One of the most crucial insights here is the necessity of moving beyond “decolonizing the university” as a mere metaphor or curricular intervention. If universities produce the technologies of settler colonialism—whether through archaeological erasures, legal infrastructures of occupation, or direct partnerships with weapons manufacturers—then the struggle must be against the institution itself, not just its content. Decolonization cannot be reduced to inclusion or critique; it must be about dismantling the material and intellectual structures that uphold settler colonial rule.

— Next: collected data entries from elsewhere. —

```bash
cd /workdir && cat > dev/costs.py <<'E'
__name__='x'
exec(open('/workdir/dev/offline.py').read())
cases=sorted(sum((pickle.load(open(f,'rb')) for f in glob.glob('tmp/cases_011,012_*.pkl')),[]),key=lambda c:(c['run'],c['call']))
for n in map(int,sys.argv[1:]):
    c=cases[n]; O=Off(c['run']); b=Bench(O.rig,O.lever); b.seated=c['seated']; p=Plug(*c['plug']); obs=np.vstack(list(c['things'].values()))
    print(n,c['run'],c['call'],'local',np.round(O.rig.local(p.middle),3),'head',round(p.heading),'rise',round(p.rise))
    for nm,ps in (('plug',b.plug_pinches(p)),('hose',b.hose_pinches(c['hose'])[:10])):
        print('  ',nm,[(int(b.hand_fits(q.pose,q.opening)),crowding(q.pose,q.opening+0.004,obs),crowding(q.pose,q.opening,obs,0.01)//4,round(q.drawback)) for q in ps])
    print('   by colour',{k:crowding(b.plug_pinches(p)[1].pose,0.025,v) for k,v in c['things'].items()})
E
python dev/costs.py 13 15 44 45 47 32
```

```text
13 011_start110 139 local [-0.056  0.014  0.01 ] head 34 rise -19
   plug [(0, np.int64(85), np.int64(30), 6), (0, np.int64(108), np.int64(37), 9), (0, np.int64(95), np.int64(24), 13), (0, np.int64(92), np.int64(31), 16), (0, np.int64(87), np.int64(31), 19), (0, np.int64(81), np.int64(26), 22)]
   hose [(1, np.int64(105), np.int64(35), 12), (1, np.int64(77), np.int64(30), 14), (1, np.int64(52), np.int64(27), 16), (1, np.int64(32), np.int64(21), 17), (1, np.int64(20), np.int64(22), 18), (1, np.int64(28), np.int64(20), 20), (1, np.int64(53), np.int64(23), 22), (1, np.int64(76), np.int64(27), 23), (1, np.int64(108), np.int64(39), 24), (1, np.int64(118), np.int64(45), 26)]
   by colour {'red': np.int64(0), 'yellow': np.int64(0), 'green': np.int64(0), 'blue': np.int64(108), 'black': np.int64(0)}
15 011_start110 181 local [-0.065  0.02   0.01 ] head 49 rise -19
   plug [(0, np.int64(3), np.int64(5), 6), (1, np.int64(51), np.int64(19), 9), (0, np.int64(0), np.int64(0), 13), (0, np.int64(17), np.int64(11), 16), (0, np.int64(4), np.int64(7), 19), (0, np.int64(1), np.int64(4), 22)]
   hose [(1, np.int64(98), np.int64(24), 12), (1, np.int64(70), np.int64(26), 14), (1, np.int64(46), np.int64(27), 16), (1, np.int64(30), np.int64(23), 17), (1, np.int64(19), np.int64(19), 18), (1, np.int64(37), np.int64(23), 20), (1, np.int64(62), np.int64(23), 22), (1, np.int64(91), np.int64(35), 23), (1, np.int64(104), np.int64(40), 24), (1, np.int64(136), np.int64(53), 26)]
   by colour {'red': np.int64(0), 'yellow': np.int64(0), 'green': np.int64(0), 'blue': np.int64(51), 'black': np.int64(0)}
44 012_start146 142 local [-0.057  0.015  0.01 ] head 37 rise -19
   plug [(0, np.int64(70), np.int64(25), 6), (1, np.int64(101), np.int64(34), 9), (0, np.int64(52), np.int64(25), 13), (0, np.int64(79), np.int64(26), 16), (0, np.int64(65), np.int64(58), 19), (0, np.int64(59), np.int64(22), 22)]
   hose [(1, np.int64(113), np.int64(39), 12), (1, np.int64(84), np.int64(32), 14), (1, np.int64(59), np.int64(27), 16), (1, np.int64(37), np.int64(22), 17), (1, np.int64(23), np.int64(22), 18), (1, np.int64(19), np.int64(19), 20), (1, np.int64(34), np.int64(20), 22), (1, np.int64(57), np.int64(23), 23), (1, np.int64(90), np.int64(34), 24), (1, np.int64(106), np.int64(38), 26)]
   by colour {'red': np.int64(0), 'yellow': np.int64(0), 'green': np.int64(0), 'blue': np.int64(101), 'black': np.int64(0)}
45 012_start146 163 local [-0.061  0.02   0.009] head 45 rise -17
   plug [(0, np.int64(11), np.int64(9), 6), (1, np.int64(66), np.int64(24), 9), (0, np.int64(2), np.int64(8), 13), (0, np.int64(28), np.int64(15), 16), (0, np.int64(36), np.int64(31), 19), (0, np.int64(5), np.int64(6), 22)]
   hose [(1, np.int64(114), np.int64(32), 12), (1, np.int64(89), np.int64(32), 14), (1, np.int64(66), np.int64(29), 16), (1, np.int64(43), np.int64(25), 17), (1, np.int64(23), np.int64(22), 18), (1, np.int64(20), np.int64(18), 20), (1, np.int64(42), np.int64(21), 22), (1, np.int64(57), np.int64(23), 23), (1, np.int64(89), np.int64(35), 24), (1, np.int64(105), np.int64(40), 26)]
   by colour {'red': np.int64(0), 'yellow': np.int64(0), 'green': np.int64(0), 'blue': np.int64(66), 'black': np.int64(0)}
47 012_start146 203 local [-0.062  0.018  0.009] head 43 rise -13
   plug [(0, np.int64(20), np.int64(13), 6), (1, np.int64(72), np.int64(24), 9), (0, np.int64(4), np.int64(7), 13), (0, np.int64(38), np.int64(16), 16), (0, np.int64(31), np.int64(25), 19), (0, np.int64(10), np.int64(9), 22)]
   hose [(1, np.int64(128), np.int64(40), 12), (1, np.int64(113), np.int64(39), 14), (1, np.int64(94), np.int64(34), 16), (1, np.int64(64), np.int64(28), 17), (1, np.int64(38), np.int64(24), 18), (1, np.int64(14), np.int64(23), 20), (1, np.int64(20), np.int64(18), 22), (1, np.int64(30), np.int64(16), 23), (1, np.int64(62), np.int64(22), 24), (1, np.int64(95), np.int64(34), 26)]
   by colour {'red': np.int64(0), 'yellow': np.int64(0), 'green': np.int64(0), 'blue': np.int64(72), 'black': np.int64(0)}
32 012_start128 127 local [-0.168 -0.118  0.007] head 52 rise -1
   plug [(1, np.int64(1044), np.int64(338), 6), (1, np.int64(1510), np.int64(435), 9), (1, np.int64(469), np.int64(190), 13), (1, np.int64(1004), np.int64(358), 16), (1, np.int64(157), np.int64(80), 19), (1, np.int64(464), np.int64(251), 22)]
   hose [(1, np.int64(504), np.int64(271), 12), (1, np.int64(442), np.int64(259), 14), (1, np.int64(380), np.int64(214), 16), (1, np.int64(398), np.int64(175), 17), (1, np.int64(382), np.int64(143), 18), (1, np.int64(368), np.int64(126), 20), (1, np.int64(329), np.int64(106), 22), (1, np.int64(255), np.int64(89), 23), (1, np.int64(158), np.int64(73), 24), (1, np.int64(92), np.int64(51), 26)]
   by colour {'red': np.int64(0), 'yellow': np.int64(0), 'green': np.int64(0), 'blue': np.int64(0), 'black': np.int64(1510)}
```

This also raises questions about the role of trauma in the coloniality of curriculum. If knowledge production is itself a form of slow violence (Nixon, 2011), then universities do not just exclude Indigenous and colonized peoples—they actively inflict intergenerational harm. The production of knowledge is, in many cases, the production of dispossession. This is why the university is not just an “ivory tower” floating above the world; it is an institution that fabricates the very justifications that make genocide and displacement possible.
I appreciate this reflection for refusing to separate the symbolic from the material, for naming epistemicide and scholasticide not as metaphorical concerns but as conditions of real, lived destruction. It forces us to ask: If universities are not restructured to account for their complicity in settler colonial violence, then are we not simply perpetuating the very structures we claim to resist? And if decolonization must go beyond critique, what does it mean to engage in forms of refusal that do not merely seek inclusion within the university, but actively disrupt its ability to reproduce coloniality?
Hi Jairo - Thank your for your research and activism. Could you recommend decolonial scholarship that specifically deals with decolonial management or administration? I am a student, and I dont want to waste time in exploring liberal scholarship that does not center decolonial concerns. Thank you!